Isi surat hanya memuat pernyataan umum bahwa sejumlah bakal calon “memenuhi persyaratan”, tanpa rincian penelitian berkas. Bahkan, pada bagian lanjutan surat muncul nama tambahan tanpa penjelasan status hukum, sehingga menimbulkan kerancuan dan dugaan rekayasa administrasi.
Surat tersebut juga tidak mencerminkan keputusan kolektif PPKD karena tidak didahului atau disertai berita acara rapat pleno. Meski demikian, surat tetap dibubuhkan tanda tangan beberapa oknum PPKD, yakni Maulid, S.Pd selaku Sekretaris PPKD Masalili, Fajar Budi Rahman sebagai Wakil Ketua PPKD Masalili, serta La Ode Pokandu dan Aguswan.

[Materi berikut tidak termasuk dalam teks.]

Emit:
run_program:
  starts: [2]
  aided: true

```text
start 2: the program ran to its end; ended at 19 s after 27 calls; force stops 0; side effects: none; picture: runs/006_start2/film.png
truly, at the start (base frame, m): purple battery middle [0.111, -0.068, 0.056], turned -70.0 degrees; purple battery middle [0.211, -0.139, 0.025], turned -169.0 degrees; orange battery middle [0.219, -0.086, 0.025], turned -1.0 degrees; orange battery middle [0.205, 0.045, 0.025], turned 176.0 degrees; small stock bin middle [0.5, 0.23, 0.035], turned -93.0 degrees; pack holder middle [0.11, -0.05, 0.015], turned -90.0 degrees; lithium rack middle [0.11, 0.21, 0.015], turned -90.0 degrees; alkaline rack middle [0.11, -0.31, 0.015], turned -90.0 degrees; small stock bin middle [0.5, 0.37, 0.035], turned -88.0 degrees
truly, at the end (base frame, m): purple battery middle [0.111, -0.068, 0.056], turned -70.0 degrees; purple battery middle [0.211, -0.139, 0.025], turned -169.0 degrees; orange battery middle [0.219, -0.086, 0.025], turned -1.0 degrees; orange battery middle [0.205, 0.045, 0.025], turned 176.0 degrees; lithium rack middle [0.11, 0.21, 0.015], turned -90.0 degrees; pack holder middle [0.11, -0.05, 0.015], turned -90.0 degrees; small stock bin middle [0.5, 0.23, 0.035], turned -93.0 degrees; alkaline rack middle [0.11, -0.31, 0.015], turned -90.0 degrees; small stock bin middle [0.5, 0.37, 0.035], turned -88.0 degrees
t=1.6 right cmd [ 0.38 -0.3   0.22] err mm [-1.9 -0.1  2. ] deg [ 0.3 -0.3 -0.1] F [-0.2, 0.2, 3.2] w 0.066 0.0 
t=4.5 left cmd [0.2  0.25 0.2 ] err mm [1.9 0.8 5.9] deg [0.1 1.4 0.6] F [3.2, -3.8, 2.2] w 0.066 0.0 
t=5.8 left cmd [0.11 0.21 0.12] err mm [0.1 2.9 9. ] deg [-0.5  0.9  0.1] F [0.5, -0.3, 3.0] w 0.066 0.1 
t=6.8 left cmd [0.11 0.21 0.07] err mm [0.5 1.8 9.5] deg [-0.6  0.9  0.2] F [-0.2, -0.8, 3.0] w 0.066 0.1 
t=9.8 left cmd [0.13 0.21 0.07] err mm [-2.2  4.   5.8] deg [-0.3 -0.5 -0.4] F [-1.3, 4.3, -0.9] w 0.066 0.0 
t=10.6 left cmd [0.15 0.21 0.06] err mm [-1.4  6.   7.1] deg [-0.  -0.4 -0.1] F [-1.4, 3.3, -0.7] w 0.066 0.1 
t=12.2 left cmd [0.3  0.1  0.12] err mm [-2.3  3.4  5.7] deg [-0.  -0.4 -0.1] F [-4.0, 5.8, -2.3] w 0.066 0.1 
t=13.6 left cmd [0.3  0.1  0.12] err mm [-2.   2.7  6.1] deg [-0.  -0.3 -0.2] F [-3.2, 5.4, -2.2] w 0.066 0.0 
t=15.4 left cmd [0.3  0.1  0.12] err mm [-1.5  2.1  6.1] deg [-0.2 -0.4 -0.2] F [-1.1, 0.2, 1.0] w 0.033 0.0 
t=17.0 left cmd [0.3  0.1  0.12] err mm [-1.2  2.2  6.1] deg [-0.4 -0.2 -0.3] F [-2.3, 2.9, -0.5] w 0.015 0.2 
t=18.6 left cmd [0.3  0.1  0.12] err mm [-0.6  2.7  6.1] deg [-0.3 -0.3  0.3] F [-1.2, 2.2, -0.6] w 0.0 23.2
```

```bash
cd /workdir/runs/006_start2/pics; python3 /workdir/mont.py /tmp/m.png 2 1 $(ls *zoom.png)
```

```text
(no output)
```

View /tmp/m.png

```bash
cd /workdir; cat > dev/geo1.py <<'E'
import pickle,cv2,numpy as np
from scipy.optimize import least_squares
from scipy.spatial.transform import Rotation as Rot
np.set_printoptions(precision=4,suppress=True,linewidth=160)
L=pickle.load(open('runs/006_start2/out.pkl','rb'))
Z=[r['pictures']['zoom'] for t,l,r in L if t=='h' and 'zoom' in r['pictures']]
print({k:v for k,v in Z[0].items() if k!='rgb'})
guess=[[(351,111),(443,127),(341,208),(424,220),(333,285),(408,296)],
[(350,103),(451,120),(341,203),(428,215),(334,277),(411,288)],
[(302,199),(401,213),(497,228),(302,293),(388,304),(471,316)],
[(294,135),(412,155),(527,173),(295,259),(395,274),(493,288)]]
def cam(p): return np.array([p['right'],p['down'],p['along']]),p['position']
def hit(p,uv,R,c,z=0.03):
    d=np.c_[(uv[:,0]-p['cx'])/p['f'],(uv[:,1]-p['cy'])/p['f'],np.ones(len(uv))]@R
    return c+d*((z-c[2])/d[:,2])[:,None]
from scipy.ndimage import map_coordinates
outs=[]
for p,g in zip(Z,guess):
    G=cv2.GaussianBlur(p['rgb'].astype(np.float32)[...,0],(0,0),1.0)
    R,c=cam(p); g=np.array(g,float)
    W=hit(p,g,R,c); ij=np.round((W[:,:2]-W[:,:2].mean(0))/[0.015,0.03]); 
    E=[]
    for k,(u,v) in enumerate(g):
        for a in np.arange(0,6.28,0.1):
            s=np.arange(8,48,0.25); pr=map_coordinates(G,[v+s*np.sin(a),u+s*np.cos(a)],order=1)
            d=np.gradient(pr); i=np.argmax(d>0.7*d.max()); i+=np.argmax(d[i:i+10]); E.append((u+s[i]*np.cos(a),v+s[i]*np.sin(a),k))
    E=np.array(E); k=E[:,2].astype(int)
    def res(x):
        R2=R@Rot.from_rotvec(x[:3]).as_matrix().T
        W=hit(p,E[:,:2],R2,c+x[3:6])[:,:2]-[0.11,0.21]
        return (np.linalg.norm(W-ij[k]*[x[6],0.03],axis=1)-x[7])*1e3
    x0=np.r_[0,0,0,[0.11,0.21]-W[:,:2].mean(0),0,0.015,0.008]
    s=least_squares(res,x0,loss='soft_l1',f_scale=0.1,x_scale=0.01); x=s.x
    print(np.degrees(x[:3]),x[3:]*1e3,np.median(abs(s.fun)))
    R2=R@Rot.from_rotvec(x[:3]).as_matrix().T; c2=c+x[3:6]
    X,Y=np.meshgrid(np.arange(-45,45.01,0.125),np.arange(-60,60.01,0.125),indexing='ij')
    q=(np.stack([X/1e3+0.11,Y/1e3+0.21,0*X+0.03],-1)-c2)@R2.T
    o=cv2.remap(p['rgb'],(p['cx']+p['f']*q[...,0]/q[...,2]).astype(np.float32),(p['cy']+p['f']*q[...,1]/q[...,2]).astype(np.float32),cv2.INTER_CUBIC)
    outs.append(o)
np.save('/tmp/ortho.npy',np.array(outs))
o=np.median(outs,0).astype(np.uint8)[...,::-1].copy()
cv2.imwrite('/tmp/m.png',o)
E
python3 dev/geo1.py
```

Pengamat Tata Kelola Pemerintahan Desa, La Ahi, menegaskan bahwa penerbitan dan penggunaan surat semacam ini tidak hanya bermasalah secara administrasi, tetapi juga berpotensi melanggar hukum pidana.
“Kalau surat penetapan dibuat tidak sesuai prosedur, apalagi digunakan sebagai dasar keputusan berikutnya, maka itu bisa masuk ke dugaan pemalsuan administrasi atau penyalahgunaan kewenangan. Ini tidak berhenti pada sanksi administratif,” tegas La Ahi.
Menurutnya, apabila terbukti ada unsur kesengajaan, manipulasi data, atau niat meloloskan calon tertentu, maka aparat penegak hukum dapat menerapkan ketentuan pidana.
“Potensi pidananya bisa mengarah ke pemalsuan surat atau penyalahgunaan jabatan. Apalagi jika surat abal-abal itu menimbulkan kerugian hak warga atau mencederai proses demokrasi desa,” ujarnya.
La Ahi menambahkan, selain pemeriksaan Inspektorat Daerah dan evaluasi Dinas Pemberdayaan Masyarakat dan Desa (PMD), laporan pidana juga dapat ditempuh jika ditemukan alat bukti permulaan yang cukup.
“Jika Ombudsman menemukan maladministrasi berat dan rekomendasinya diabaikan, itu bisa menjadi pintu masuk proses hukum lebih lanjut. Negara tidak boleh membiarkan praktik seperti ini,” pungkasnya.